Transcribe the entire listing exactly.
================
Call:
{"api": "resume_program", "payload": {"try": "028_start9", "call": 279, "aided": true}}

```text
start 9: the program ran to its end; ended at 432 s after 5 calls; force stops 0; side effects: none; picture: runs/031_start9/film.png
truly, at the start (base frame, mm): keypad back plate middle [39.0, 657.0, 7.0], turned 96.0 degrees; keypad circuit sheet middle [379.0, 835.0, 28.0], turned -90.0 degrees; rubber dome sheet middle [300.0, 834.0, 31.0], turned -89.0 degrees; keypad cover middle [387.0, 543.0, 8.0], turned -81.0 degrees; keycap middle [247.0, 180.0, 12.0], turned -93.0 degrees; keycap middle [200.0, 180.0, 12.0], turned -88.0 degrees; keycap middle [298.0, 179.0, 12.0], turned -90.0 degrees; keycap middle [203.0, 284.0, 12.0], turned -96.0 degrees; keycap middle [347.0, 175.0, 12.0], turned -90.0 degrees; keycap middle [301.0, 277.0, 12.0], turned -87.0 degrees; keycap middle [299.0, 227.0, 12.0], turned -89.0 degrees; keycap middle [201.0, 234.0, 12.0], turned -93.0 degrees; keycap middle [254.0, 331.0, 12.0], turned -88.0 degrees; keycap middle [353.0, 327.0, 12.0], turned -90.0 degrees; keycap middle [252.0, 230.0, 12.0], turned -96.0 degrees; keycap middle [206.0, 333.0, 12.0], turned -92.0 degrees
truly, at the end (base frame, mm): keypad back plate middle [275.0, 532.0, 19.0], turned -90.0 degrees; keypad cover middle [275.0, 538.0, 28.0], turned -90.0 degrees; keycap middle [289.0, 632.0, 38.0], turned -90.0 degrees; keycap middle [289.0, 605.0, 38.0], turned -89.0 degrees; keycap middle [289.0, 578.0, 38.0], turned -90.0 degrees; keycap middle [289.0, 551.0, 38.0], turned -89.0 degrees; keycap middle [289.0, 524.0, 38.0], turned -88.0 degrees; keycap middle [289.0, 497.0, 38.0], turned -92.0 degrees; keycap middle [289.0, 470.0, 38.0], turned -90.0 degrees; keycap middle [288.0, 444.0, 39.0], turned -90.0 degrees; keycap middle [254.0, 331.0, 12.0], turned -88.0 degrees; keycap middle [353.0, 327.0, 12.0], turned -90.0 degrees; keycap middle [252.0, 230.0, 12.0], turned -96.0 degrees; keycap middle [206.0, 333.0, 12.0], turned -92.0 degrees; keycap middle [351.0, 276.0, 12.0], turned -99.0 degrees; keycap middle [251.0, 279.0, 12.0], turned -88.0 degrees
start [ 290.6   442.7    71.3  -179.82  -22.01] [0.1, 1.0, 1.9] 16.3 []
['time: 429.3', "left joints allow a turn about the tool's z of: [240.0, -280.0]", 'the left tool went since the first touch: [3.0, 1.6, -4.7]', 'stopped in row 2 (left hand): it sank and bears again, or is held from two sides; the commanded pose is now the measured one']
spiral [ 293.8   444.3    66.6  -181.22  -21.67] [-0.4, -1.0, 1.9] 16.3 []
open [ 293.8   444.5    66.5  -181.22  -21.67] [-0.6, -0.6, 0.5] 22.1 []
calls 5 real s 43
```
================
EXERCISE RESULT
Call:
{"api": "resume_program", "payload": {"try": "028_start9", "call": 279, "aided": true}}

```text
start 9: the program ran to its end; ended at 432 s after 5 calls; force stops 0; side effects: none; picture: runs/031_start9/film.png
truly, at the start (base frame, mm): keypad back plate middle [39.0, 657.0, 7.0], turned 96.0 degrees; keypad circuit sheet middle [379.0, 835.0, 28.0], turned -90.0 degrees; rubber dome sheet middle [300.0, 834.0, 31.0], turned -89.0 degrees; keypad cover middle [387.0, 543.0, 8.0], turned -81.0 degrees; keycap middle [247.0, 180.0, 12.0], turned -93.0 degrees; keycap middle [200.0, 180.0, 12.0], turned -88.0 degrees; keycap middle [298.0, 179.0, 12.0], turned -90.0 degrees; keycap middle [203.0, 284.0, 12.0], turned -96.0 degrees; keycap middle [347.0, 175.0, 12.0], turned -90.0 degrees; keycap middle [301.0, 277.0, 12.0], turned -87.0 degrees; keycap middle [299.0, 227.0, 12.0], turned -89.0 degrees; keycap middle [201.0, 234.0, 12.0], turned -93.0 degrees; keycap middle [254.0, 331.0, 12.0], turned -88.0 degrees; keycap middle [353.0, 327.0, 12.0], turned -90.0 degrees; keycap middle [252.0, 230.0, 12.0], turned -96.0 degrees; keycap middle [206.0, 333.0, 12.0], turned -92.0 degrees
truly, at the end (base frame, mm): keypad back plate middle [275.0, 532.0, 19.0], turned -90.0 degrees; keypad cover middle [275.0, 538.0, 28.0], turned -90.0 degrees; keycap middle [289.0, 632.0, 38.0], turned -90.0 degrees; keycap middle [289.0, 605.0, 38.0], turned -89.0 degrees; keycap middle [289.0, 578.0, 38.0], turned -90.0 degrees; keycap middle [289.0, 551.0, 38.0], turned -89.0 degrees; keycap middle [289.0, 524.0, 38.0], turned -88.0 degrees; keycap middle [289.0, 497.0, 38.0], turned -92.0 degrees; keycap middle [289.0, 470.0, 38.0], turned -90.0 degrees; keycap middle [288.0, 444.0, 39.0], turned -90.0 degrees; keycap middle [254.0, 331.0, 12.0], turned -88.0 degrees; keycap middle [353.0, 327.0, 12.0], turned -90.0 degrees; keycap middle [252.0, 230.0, 12.0], turned -96.0 degrees; keycap middle [206.0, 333.0, 12.0], turned -92.0 degrees; keycap middle [351.0, 276.0, 12.0], turned -99.0 degrees; keycap middle [251.0, 279.0, 12.0], turned -88.0 degrees
start [ 290.6   442.7    71.3  -179.82  -22.01] [0.1, 1.0, 1.9] 16.3 []
['time: 429.3', "left joints allow a turn about the tool's z of: [240.0, -280.0]", 'the left tool went since the first touch: [3.0, 1.6, -4.7]', 'stopped in row 2 (left hand): it sank and bears again, or is held from two sides; the commanded pose is now the measured one']
spiral [ 293.8   444.3    66.6  -181.22  -21.67] [-0.4, -1.0, 1.9] 16.3 []
open [ 293.8   444.5    66.5  -181.22  -21.67] [-0.6, -0.6, 0.5] 22.1 []
calls 5 real s 43
```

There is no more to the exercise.